Il COVID-19, inizialmente associato a sintomi lievi come tosse e perdita dell’olfatto, ha rivelato nel corso del tempo una forma persistente chiamata Long COVID, caratterizzata da oltre 200 sintomi che possono persistere per mesi o addirittura anni dopo la guarigione apparente. A distanza di quattro anni dall’inizio della pandemia, la comunità scientifica sta cercando di comprendere le cause di questa condizione prolungata.
Uno studio condotto su 24 pazienti Covid ha evidenziato un possibile fattore finora trascurato: le cellule T, importanti componenti del sistema immunitario. Questo studio, avviato nel 2020, si è concentrato sull’analisi del comportamento delle cellule T nel corpo attraverso scansioni PET, ispirandosi alla ricerca sull’HIV, malattia nota per il suo impatto sulle cellule T.
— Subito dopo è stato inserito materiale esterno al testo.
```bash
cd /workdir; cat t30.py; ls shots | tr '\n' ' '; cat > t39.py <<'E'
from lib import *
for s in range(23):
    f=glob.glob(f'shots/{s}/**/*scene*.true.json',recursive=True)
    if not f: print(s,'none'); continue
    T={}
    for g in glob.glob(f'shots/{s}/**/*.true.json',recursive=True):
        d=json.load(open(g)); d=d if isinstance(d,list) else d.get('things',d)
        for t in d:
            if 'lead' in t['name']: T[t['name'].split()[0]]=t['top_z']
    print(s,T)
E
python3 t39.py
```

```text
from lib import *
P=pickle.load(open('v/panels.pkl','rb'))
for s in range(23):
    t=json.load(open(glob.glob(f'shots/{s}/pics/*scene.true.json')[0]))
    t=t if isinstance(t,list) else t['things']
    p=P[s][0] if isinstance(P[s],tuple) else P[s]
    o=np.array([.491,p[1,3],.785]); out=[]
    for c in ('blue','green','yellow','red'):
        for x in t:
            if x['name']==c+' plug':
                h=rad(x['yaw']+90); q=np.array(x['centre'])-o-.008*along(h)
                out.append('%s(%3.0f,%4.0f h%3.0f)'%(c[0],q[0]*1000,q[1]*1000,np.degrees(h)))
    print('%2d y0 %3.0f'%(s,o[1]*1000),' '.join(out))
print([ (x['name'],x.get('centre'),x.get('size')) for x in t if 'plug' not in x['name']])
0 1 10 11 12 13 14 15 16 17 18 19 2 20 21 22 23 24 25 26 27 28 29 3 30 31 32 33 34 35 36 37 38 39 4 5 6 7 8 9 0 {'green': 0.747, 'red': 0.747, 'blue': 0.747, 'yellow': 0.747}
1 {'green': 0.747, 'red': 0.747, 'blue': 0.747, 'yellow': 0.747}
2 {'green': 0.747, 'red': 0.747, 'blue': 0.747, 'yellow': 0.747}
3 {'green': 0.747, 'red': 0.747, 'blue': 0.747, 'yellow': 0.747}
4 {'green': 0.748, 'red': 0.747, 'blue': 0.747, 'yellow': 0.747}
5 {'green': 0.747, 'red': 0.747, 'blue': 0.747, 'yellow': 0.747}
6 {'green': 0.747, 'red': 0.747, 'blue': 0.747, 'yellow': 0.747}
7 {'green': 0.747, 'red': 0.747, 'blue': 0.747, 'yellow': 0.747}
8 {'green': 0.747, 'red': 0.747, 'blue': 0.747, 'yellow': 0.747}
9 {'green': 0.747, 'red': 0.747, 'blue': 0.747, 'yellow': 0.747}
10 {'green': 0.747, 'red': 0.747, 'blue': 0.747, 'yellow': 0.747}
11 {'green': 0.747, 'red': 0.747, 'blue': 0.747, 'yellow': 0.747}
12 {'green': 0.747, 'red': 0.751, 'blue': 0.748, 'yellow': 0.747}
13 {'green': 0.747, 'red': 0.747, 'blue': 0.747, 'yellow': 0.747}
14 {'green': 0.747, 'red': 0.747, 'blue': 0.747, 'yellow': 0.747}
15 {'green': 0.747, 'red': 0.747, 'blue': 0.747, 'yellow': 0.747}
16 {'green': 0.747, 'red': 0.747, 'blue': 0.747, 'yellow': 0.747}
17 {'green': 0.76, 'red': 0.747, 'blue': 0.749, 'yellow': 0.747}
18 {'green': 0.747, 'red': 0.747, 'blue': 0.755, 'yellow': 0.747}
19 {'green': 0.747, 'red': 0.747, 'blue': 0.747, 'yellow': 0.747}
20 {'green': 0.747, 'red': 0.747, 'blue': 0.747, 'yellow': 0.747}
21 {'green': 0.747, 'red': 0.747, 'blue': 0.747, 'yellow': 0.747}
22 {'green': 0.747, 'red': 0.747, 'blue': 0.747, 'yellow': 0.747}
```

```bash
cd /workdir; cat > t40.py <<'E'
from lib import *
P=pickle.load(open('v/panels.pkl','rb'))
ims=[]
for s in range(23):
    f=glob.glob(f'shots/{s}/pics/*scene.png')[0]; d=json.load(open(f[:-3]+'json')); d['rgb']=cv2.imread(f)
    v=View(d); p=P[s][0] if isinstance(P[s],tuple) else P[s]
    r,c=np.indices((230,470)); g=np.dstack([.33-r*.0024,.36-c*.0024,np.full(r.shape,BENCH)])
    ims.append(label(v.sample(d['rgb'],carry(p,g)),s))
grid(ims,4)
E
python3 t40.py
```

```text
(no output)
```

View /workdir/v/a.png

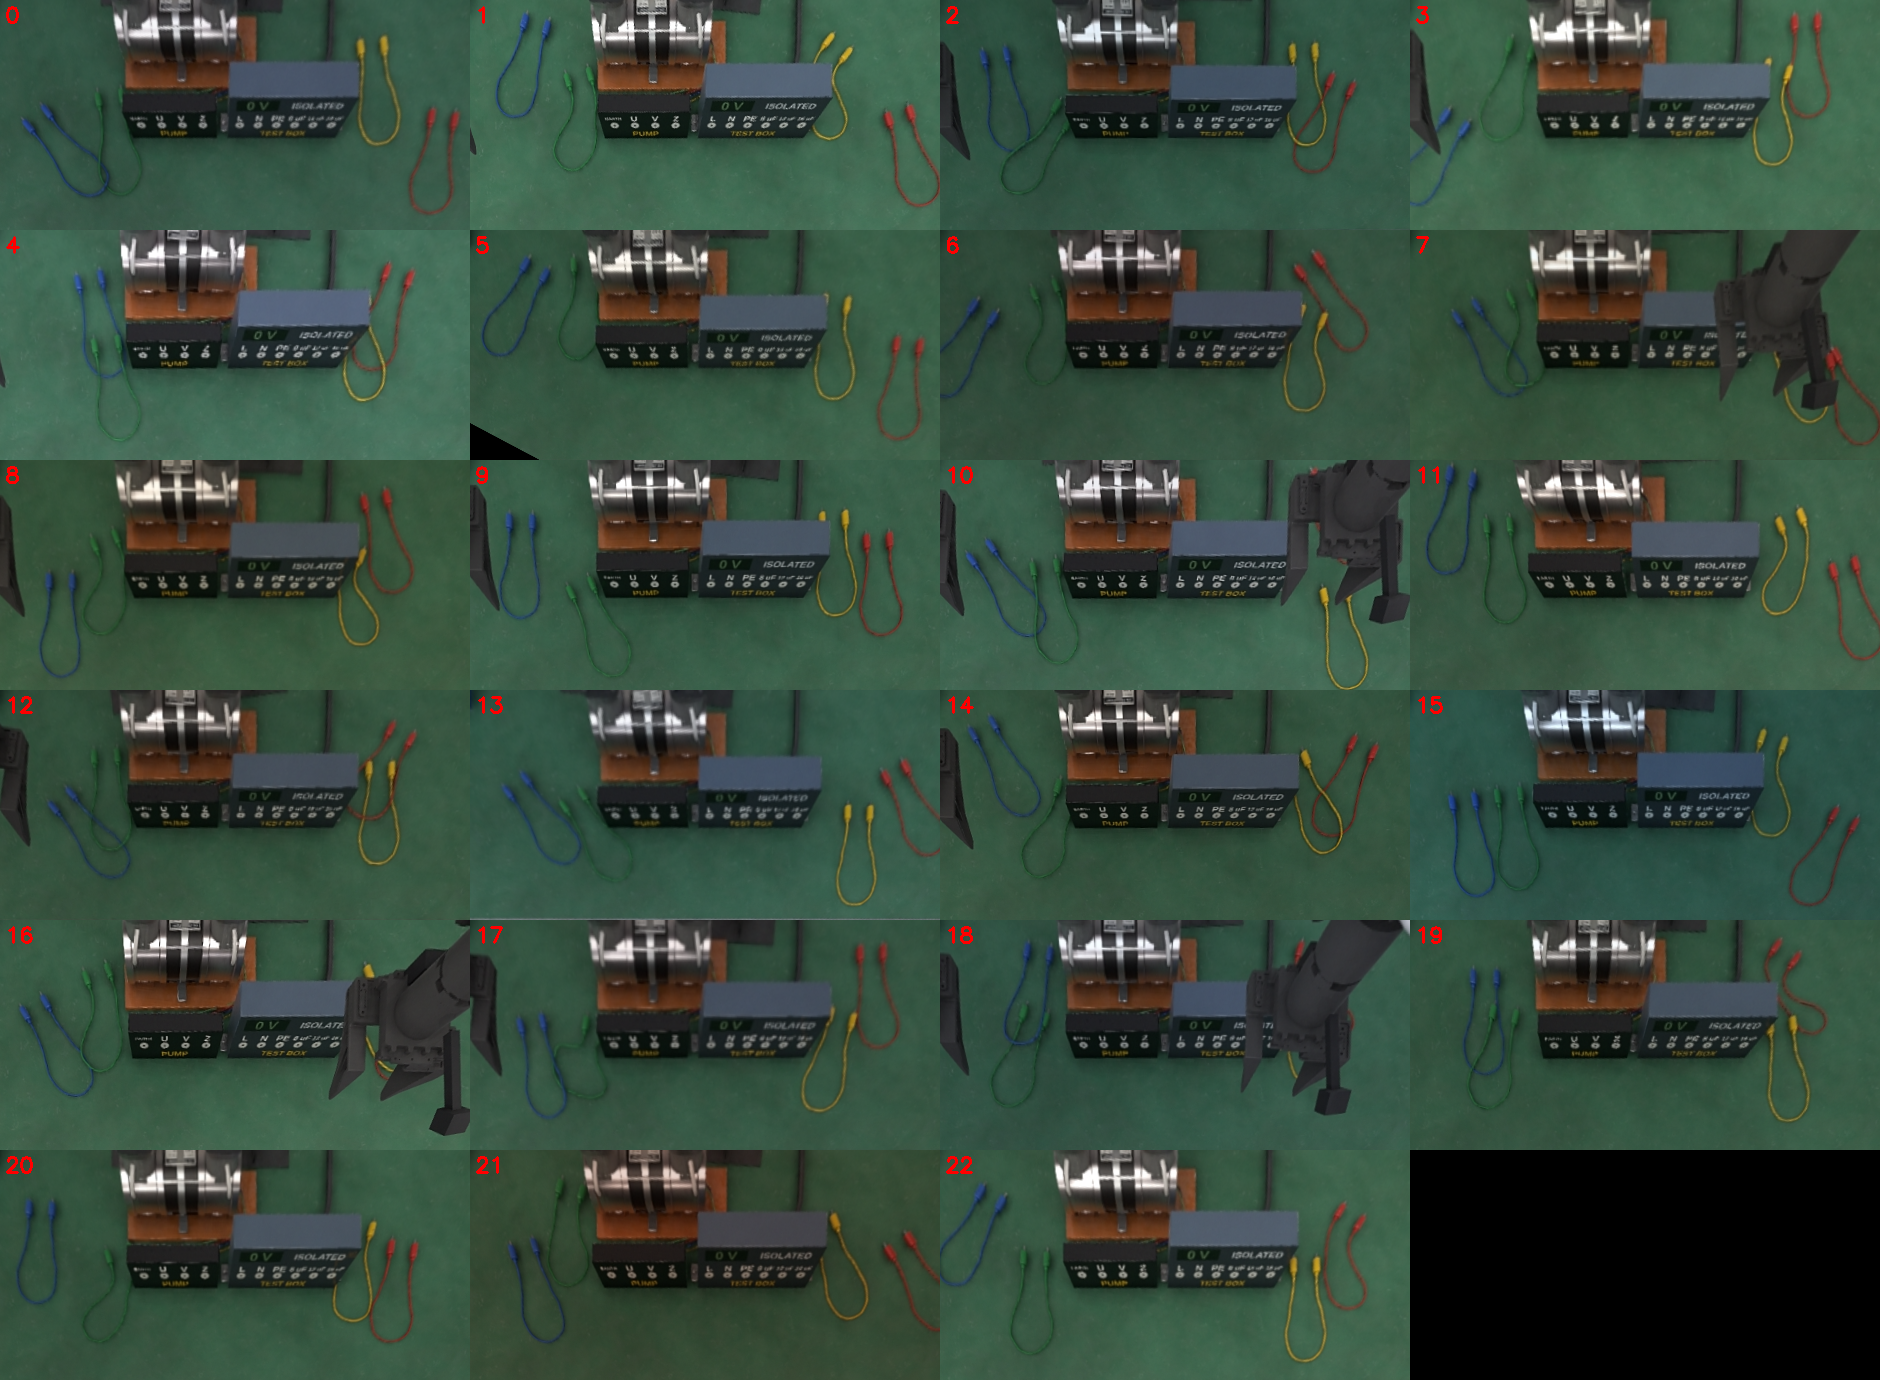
Le analisi hanno rivelato che le cellule T attivate persistono nel corpo dei pazienti affetti da Long Covid, con un indirizzamento specifico verso organi come i polmoni e l’intestino. Inoltre, è emersa la presenza di RNA del COVID-19 in queste aree, suggerendo la persistenza del virus nel tempo.
Sebbene non sia ancora chiaro se le cellule T reagiscano a residui di infezioni passate o a particelle attive del virus, i risultati dello studio sono promettenti. Questa scoperta potrebbe spiegare i sintomi persistenti del Long Covid e aprire la strada a nuove terapie mirate.
Il professor Danny Altmann, esperto di immunologia, ha sottolineato l’importanza di questo studio nel progresso della comprensione del Long Covid e nell’individuazione di possibili trattamenti. In un momento in cui la ricerca clinica è fondamentale, studi come questo rappresentano un passo significativo verso la cura di milioni di pazienti affetti da questa condizione debilitante.
Lo studio è stato pubblicato sulla rivista Science Translational Medicine, confermando l’interesse e l’urgenza nel comprendere e affrontare il Long Covid.